In August 1993, Republicans deployed their biggest gun—Ronald Reagan—to direct fire at President Clinton. The Gipper, the same man who tripled the U.S. national debt in eight years, blasted away from the op-ed pages of the New York Times:
"The President's 'wonder plan' could be cited for deceptive advertising by the Food and Drug Administration. Job-killing taxes come right away, and hazy spending cuts are on the distant horizon. The five-year plan will likely impede economic growth and not come near its claim of $500 billion in deficit reduction."
Most dramatic of all was Texas Sen. Phil Gramm. The same man who led the 1990s crusade to gut regulation of Wall Street and the IRS and later called America a "nation of whiners," boldly—and wrongly—predicted:
"I believe hundreds of thousands of people are going to lose their jobs ... I believe Bill Clinton will be one of those people."
The Republican naysayers were, of course, utterly wrong on every count.
Sadly for Republicans, economic history will be kind to Bill Clinton and Barack Obama.
Bill Clinton kept his job and presided over a rapidly growing economy, expanding incomes, new stock market highs and a balanced budget. Clinton, who helped author one of the best eight-year economic performances of the modern presidents, bequeathed a CBO-estimated $5.6 trillion surplus to his successor, the man with the worst economic record. Alas, with his tax cut windfall for the wealthy, George W. Bush squandered the Clinton surpluses. For the record-high income inequality and historically low tax burden they helped produce, Bush and congressional Republicans yielded only a million new jobs—and red ink as far as the eye could see.
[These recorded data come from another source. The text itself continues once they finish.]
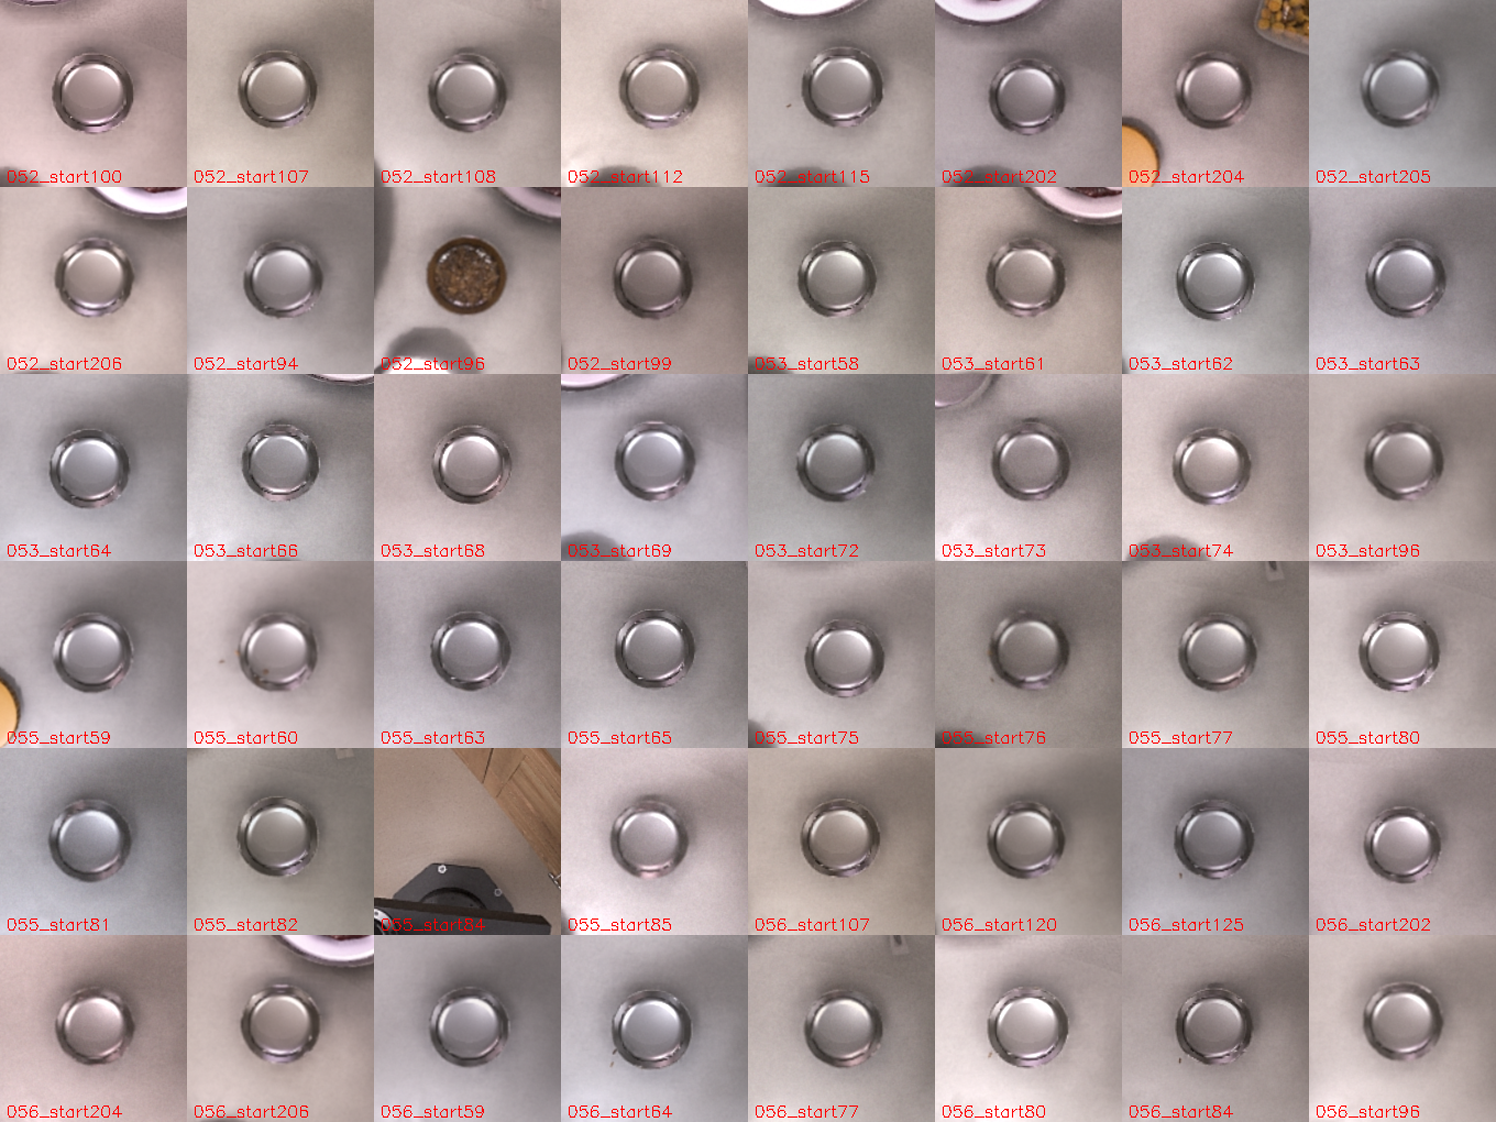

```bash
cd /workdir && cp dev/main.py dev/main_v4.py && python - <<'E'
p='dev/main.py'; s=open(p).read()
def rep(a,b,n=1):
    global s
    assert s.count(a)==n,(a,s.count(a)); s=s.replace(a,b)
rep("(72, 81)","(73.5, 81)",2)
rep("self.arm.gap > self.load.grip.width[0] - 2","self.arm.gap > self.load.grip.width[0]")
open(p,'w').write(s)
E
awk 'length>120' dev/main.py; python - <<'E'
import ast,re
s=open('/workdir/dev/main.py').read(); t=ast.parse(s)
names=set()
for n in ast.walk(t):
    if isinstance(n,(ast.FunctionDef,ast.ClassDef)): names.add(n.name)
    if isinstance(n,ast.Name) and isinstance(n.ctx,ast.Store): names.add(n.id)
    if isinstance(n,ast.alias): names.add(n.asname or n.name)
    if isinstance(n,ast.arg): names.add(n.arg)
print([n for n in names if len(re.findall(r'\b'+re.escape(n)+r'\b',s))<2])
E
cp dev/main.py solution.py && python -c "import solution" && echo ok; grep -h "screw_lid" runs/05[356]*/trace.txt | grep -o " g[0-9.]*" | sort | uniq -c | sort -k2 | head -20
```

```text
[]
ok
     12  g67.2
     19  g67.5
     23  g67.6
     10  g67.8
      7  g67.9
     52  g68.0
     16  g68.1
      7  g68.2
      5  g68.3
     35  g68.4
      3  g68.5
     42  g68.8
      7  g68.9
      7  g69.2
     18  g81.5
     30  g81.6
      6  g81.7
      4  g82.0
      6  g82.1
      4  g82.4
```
Jobs and the economy have grown faster when upper-income tax rates were higher.
Nevertheless, almost two decades later Republicans resurrected the same failed talking points against President Obama during the fiscal cliff showdown. They denounced Obama's modest proposals as "job killing tax hikes" and "hurting small business" to "punishing job creators" and "class warfare." That's why Paul Krugman was right when he ended 2015 with this New Year's Eve message:
My point that the economy's pretty good job growth despite this tax hike -- raising taxes on job creators! -- refutes right-wing doctrine continues to stand.
But the litany of tried and untrue conservative sound bites on taxes is a long one. After all, tax cuts don’t pay for themselves. The estate tax does not threaten small businesses and family farms. Despite Mitch McConnell’s myth-making, it’s simply not true that “there's no evidence whatsoever that the Bush tax cuts actually diminished revenue” or that the Trump-GOP Tax Cuts and Jobs Act is “going to be a revenue producer.”
Oh, and one other thing. The benefits from Trump’s corporate tax cut overwhelmingly go not to workers, but to the wealthy. Just like Democrats—and that missing Treasury Department paper—said.